Occult blood was more common in the group with B. hominis infection compared to the control group. This may be due to colitis from the B. hominis infection. Leder et al. studied over 2800 healthy people over 15 months [10]. They did not find significant correlation between clinical symptoms and the presence of B. hominis. In the study by Zuckerman et al., colonsocopy did not show any significant abnormality [11]. In the study by Wakid on 1238 workers in the western region of Saudi Arabia, no significant correlation was found between blastocystis infection and occult blood [12]. Our samples were collected from hospitals. These differences may be due to selection bias.

In our study the frequency of iron level < 80 was significantly higher in subjects with B. hominis infection. In the study by El Deeb et al. on pregnant woman with iron deficiency anaemia compared to those without iron deficiency, the frequency of B. hominis was significantly higher in the first group [13]. In another study by Yavasoglu et al., the rate of B. hominis infection was significantly higher among cases with iron deficiency anaemia [14]. In the study by Cheng et al. haemoglobin, neutrophil count and haematocrit were decreased in subjects with B. hominis infection [15]. In the recent study by El Deeb and Khodeer, the frequency of parasites was significantly higher in cases with iron deficiency (anaemia) compared to non-anaemic patients [16].

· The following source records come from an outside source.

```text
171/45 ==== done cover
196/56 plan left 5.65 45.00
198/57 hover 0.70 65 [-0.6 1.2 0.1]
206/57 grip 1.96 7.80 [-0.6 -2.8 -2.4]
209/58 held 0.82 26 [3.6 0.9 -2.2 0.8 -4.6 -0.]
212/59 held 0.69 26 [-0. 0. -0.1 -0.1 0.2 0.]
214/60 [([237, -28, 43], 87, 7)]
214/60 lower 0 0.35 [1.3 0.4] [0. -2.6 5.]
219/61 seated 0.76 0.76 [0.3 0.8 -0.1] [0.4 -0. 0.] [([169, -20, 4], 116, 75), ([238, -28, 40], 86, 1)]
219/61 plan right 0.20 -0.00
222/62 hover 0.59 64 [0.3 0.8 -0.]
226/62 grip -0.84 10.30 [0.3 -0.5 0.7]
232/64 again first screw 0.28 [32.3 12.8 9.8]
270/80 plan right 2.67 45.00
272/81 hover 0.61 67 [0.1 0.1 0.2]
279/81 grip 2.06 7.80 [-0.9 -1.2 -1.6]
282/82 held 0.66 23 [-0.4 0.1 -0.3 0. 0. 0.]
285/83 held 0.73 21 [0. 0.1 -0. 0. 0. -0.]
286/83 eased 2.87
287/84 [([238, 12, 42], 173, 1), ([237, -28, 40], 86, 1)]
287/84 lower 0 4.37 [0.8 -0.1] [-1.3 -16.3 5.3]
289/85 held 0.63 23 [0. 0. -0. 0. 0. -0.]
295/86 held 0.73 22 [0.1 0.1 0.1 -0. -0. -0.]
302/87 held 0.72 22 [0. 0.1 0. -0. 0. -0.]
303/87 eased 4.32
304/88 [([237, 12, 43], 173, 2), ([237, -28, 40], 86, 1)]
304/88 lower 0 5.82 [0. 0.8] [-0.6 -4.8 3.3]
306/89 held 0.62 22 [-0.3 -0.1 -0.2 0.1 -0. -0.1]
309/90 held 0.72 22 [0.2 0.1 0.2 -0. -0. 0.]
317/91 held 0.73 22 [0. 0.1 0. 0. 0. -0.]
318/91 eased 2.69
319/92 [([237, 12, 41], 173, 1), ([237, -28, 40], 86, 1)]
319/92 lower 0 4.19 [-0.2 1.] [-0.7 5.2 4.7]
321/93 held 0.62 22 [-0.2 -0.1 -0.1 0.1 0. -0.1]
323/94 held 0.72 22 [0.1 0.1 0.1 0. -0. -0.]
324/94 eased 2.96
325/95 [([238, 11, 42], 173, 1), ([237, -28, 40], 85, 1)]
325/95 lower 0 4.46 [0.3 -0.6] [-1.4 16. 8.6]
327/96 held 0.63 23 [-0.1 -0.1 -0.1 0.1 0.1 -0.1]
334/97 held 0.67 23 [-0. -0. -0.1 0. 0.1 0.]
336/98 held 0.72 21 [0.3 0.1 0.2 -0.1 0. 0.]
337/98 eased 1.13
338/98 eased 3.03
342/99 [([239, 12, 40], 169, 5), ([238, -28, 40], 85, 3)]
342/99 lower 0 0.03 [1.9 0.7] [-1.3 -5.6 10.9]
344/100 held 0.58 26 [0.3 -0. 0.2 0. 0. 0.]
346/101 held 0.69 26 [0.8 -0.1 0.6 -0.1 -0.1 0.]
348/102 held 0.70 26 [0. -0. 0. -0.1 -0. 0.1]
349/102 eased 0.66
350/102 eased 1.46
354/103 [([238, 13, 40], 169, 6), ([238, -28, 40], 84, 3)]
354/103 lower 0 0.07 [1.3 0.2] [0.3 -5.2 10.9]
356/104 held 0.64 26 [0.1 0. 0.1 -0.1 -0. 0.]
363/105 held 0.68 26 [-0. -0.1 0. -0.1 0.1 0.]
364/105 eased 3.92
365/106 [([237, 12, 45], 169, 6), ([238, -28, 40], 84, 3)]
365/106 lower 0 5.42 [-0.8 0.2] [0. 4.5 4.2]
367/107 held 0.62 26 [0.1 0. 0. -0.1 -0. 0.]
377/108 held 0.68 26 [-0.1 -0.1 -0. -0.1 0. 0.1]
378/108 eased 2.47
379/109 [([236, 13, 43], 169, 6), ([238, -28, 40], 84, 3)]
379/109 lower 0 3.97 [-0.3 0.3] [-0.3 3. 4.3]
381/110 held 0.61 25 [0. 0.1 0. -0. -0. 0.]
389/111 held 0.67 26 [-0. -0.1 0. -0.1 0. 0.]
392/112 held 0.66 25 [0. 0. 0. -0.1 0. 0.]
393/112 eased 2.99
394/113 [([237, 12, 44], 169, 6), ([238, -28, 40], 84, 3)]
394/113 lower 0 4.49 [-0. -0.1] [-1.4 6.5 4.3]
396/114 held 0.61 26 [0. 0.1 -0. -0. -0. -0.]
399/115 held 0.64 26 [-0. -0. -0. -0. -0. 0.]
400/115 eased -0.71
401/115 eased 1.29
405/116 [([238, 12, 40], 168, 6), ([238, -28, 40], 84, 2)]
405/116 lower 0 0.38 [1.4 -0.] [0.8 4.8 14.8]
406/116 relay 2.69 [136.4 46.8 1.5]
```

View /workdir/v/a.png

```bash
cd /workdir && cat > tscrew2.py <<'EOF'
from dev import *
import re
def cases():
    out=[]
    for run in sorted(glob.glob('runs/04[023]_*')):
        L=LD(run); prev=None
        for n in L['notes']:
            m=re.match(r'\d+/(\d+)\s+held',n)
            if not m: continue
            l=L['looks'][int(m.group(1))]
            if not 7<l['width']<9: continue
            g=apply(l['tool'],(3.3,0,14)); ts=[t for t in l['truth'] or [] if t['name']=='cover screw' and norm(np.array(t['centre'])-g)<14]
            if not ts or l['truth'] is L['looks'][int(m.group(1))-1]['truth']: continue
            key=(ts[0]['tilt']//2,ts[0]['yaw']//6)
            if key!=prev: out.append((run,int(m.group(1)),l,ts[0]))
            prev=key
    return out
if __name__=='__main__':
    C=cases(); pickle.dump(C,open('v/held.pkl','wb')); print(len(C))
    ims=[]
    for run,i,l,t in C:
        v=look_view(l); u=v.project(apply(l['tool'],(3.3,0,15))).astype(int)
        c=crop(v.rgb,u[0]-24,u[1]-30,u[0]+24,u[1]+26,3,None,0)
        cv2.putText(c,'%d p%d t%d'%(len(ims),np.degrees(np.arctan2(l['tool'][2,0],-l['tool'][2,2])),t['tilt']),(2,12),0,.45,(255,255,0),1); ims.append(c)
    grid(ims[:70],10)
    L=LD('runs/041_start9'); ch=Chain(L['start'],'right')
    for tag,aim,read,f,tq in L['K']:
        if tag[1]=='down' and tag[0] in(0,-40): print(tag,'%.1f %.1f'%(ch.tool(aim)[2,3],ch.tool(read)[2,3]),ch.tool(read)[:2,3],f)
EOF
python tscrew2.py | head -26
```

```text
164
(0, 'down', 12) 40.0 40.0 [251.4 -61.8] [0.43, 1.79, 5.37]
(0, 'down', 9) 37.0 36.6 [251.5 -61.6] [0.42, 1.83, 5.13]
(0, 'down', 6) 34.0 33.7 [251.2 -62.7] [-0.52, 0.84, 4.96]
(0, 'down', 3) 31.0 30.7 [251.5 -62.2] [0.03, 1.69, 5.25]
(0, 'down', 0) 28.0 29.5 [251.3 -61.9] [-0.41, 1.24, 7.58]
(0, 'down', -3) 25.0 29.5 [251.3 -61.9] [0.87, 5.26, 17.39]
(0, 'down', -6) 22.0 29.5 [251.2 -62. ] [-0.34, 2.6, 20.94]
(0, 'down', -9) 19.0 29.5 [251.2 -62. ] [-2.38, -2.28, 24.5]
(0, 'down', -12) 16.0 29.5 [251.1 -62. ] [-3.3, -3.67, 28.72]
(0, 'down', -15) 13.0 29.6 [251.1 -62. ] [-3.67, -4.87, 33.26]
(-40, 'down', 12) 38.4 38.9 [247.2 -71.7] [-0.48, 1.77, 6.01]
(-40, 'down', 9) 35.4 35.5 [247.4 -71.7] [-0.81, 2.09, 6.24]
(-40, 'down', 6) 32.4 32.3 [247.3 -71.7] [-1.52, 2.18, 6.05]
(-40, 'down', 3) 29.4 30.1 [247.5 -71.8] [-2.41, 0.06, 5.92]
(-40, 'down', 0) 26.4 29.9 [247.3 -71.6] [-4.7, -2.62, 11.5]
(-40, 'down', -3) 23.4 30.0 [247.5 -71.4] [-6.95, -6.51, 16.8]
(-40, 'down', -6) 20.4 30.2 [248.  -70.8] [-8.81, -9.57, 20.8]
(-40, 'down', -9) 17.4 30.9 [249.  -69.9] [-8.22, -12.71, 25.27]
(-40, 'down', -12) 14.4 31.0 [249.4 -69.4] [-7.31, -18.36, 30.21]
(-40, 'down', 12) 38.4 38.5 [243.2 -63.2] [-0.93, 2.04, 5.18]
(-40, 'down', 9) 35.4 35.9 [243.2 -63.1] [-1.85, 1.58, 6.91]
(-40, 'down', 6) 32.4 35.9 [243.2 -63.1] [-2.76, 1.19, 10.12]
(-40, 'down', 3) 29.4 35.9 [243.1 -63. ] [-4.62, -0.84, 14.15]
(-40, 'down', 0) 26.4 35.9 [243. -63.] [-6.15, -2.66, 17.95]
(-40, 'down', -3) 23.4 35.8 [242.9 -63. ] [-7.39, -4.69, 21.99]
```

Although the exact mechanism of iron deficiency in subjects with B. hominis was not understood, some studies showed invasion of B. hominis in the gastrointestinal tract and subsequent blood loss [8]. In the literature, B. hominis was reported as the possible cause of acute abdomen in children [17]. There is evidence regarding the presence of inflammation when B. hominis is present [18]. Yavasoglu et al. did not find evidence that supported the invasion of mucosa [14].

Another mechanism that may lead to the development of anaemia in blastocystis is that infected subjects may return to the molecular structure of B. hominis. Stenzel et al. showed that in the endocytic pathway of B. hominis cationic ferritin is essential [19].

Although there have been several published studies regarding B. hominis infection, there are few publications on its association with haematological indices.

Limitations – the method of this study was retrospective, and this is the main limitation.

Conclusions

Blastocystis hominis is a possible factor in haematological abnormalities. Another cohort study on a healthy population is recommended for determination of the cause and effect relationship.